#77 steter Tropfen

‚Steter Tropfen höhlt den Stein‘, besagt eine Weisheit, die, entstanden aus Erfahrung, der Geduld viel Raum zur Entfaltung gibt. Grundsätzlich bedarf es wohl am ehesten eines steten Tropfens, wenn es darum geht, eine Sache wirklich zu durchdringen. Er fällt langsam, einerseits. Und zwar so langsam, wie sich in einer Tropfsteinhöhle Stalagmit und Stalaktit aufeinander zu bewegen. Andererseits, so kann es auch sein, ist der stete Tropfen das, was solange fällt, bis der Schmutz weggewaschen und der Kern, der Sinn erreicht ist. Manchmal, nein sogar sehr häufig, also bis jetzt fast immer, versteckt er sich hinter der Fassade des Alltags. Dort ist es ganz klein.
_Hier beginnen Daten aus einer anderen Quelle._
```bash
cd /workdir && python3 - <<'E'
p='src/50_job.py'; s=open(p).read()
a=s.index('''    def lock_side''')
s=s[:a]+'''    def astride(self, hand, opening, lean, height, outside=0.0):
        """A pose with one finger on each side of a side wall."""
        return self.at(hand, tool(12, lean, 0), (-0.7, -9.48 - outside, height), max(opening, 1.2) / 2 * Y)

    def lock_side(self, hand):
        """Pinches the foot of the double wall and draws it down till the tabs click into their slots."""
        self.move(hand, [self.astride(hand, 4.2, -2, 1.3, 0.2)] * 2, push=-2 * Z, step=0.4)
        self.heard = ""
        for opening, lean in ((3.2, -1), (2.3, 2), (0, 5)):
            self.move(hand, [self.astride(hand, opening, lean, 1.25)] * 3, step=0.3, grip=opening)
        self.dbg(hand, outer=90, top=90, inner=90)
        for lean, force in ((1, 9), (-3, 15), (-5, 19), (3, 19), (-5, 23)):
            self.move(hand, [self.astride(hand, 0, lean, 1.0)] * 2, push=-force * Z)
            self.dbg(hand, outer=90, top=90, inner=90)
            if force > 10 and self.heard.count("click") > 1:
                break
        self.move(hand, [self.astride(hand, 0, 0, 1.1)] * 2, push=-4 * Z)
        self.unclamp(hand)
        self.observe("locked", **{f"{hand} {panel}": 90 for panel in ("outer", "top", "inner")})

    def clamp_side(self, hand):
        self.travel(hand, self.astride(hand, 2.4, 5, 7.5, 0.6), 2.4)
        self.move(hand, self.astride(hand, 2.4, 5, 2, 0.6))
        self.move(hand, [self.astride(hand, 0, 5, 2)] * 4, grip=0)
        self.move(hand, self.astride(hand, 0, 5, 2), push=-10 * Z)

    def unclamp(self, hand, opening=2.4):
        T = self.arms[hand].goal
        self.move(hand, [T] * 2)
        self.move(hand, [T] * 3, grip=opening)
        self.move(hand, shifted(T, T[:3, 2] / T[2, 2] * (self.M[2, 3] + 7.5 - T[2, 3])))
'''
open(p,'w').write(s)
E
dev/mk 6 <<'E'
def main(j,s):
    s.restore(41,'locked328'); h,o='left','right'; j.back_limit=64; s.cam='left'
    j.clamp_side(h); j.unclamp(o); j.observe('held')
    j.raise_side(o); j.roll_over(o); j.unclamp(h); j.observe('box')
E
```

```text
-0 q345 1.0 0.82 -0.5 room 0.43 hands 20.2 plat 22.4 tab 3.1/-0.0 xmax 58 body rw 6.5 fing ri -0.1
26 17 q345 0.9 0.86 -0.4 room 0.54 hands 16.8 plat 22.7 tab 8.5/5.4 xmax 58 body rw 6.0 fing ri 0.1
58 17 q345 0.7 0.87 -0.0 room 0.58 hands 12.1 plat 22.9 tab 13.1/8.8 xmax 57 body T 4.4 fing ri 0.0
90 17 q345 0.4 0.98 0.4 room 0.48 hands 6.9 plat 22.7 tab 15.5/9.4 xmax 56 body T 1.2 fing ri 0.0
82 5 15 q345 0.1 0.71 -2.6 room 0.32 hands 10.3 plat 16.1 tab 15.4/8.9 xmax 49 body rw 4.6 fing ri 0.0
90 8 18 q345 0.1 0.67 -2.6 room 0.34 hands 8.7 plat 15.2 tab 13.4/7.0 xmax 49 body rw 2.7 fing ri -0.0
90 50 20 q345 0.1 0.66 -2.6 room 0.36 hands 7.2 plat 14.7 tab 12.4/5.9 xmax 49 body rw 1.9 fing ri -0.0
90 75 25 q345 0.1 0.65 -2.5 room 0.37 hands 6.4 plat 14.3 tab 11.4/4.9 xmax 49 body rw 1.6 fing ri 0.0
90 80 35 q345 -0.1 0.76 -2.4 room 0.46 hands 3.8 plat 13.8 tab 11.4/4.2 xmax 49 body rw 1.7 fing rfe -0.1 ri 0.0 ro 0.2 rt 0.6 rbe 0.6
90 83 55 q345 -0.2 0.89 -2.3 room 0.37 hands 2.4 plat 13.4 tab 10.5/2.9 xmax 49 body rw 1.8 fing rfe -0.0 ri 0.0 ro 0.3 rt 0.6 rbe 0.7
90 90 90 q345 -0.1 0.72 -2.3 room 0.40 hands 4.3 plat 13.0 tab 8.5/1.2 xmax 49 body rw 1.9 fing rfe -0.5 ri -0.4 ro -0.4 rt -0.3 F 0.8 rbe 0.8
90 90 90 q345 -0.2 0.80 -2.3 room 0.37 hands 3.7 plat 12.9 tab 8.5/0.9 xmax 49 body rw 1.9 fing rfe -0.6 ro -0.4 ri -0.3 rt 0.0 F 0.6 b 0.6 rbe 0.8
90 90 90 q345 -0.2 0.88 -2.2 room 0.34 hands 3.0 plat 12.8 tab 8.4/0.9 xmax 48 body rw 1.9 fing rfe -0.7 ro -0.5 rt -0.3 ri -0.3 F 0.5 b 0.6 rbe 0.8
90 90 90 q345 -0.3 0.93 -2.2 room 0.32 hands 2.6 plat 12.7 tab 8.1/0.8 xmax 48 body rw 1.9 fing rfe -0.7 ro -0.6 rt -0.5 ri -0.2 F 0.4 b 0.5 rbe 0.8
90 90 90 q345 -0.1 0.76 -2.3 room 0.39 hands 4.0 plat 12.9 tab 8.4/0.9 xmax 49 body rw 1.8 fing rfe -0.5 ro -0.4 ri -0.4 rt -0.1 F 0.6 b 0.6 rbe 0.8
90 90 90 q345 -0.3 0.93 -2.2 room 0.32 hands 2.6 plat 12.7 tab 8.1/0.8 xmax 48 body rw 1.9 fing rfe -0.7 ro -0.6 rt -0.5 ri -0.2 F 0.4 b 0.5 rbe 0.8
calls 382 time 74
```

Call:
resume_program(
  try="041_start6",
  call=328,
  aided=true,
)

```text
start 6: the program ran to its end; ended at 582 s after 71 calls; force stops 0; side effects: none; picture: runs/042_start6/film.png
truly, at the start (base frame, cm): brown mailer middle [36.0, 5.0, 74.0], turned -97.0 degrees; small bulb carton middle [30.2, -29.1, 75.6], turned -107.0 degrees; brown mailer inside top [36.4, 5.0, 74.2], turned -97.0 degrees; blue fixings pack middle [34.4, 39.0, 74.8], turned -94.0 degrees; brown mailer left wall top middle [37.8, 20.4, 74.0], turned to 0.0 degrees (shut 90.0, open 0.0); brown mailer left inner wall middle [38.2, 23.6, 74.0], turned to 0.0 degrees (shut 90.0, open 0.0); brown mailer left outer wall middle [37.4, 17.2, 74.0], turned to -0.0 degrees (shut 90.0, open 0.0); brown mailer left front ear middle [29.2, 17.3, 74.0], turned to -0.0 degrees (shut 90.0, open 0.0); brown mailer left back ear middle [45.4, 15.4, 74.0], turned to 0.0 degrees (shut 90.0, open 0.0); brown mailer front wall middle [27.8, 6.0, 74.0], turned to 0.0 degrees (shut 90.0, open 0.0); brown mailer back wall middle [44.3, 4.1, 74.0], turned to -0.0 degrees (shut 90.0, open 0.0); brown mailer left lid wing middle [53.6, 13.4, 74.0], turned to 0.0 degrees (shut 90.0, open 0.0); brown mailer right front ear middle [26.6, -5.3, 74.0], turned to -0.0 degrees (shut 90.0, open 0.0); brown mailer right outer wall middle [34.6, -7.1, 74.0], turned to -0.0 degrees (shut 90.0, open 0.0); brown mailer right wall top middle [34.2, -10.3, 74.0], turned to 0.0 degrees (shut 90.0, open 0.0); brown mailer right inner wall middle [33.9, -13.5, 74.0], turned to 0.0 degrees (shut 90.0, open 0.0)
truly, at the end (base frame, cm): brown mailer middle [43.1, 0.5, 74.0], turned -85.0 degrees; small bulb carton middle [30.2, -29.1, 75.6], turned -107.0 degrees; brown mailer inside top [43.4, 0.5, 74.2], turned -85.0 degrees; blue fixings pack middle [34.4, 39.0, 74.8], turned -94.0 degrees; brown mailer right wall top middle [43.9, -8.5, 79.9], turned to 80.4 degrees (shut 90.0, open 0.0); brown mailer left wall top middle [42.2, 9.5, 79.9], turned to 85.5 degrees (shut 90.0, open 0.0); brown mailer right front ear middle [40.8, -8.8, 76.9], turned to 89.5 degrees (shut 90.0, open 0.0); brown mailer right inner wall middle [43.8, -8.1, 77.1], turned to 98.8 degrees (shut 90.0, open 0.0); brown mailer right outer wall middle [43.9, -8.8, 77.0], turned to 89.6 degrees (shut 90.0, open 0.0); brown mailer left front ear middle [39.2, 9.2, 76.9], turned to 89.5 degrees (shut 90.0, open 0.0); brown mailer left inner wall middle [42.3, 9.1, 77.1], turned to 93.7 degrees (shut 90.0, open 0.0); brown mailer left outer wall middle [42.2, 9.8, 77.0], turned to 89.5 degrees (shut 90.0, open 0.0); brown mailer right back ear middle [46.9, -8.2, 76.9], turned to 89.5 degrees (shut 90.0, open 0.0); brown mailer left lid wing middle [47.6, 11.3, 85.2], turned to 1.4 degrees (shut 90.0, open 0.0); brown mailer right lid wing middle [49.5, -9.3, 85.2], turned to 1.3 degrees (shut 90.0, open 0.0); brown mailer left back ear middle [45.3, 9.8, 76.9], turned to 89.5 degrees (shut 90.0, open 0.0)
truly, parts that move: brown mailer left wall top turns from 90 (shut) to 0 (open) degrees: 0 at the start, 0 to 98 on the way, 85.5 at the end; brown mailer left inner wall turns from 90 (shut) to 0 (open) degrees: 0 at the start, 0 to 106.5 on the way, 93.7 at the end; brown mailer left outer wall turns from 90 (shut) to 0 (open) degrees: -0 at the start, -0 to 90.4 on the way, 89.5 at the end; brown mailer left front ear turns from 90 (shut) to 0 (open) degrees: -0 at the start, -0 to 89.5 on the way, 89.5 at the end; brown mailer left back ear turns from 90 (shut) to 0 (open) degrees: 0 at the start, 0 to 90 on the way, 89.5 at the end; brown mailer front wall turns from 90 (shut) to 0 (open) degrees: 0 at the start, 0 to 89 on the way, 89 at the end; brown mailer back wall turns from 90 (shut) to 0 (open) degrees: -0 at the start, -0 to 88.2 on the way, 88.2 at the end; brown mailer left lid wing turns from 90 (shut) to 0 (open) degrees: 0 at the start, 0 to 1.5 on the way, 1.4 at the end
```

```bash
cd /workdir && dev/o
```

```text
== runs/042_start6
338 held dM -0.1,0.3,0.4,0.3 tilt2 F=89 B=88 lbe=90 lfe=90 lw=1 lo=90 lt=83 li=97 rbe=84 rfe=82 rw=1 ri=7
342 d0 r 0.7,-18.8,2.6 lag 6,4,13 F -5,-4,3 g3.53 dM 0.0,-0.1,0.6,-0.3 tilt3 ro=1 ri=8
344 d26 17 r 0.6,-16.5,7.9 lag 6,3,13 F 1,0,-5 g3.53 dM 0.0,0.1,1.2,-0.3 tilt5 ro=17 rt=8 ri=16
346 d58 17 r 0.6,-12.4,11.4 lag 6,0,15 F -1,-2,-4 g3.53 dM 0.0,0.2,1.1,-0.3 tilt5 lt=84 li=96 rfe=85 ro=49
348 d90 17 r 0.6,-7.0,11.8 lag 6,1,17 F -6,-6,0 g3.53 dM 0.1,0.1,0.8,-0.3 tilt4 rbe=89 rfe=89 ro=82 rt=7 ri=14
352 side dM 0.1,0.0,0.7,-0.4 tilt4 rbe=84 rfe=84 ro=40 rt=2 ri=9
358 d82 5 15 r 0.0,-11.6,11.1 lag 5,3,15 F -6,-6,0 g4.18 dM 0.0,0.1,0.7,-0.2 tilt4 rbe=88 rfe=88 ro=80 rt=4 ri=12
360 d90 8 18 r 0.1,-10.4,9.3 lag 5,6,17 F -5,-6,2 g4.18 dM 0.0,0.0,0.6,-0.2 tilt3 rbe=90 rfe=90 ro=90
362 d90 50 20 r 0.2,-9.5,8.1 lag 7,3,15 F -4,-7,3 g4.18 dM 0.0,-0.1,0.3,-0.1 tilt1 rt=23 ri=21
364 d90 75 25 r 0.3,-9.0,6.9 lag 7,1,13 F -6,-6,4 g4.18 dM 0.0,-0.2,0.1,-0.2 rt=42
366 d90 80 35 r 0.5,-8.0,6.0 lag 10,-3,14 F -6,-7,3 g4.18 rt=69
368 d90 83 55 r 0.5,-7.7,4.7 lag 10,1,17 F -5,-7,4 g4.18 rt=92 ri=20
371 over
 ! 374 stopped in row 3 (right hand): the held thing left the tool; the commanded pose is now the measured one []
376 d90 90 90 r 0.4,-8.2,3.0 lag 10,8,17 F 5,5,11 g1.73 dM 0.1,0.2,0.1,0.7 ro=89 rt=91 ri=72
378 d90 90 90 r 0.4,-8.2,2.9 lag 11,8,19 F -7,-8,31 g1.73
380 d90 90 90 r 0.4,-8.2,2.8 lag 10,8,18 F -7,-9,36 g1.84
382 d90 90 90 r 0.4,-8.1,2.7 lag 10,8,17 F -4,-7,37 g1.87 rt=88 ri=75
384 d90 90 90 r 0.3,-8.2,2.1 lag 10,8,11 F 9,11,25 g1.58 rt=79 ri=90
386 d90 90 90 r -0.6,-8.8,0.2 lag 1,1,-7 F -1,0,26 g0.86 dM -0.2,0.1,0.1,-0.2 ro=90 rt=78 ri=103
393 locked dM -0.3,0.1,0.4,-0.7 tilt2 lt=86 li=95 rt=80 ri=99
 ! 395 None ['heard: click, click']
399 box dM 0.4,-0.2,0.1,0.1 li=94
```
Bei mir jedenfalls, ist es so. Dort verrichtet er in Bescheidenheit und Stille seine Arbeit wie der Flügelschlag eines winzigen Insekts, so dass ich ihn kaum registrieren kann. Dennoch ist er da. Regelmäßig, unermüdlich und gleichbleibend gräbt er sich mit Konstanz und Beharrlichkeit irgendwo zwischen Kopf und Herz in mich hinein. In den letzten Jahren ist er sichtbar geworden und es scheint, als ob ein exponentielles Wachstum stattfindet, nachdem er nun eine kritische Masse erreicht hat. Die kritische Masse manipuliert mein Bewusstsein indem sie sich stetig mehr und mehr nach vorne drängt.

Aus dem kaum wahrnehmbaren winzigen Flügelschlag des Insekts ist der Flügelschlag eines Pelikans entstanden und wird sich, wenn es so weitergeht, noch in den eines Condors verwandeln. Das jedenfalls ist meine Vermutung. Unaufhaltsam und gnadenlos wird er sich das nehmen, was ihm zusteht. Und ich? Ich finde es gut. Als Passagier nehme ich auf seinem Rücken Platz und lasse mich, im Urvertrauen auf seine Kräfte, tragen. Etwas anderes bleibt mir sowieso nicht übrig und ich will es, sowieso.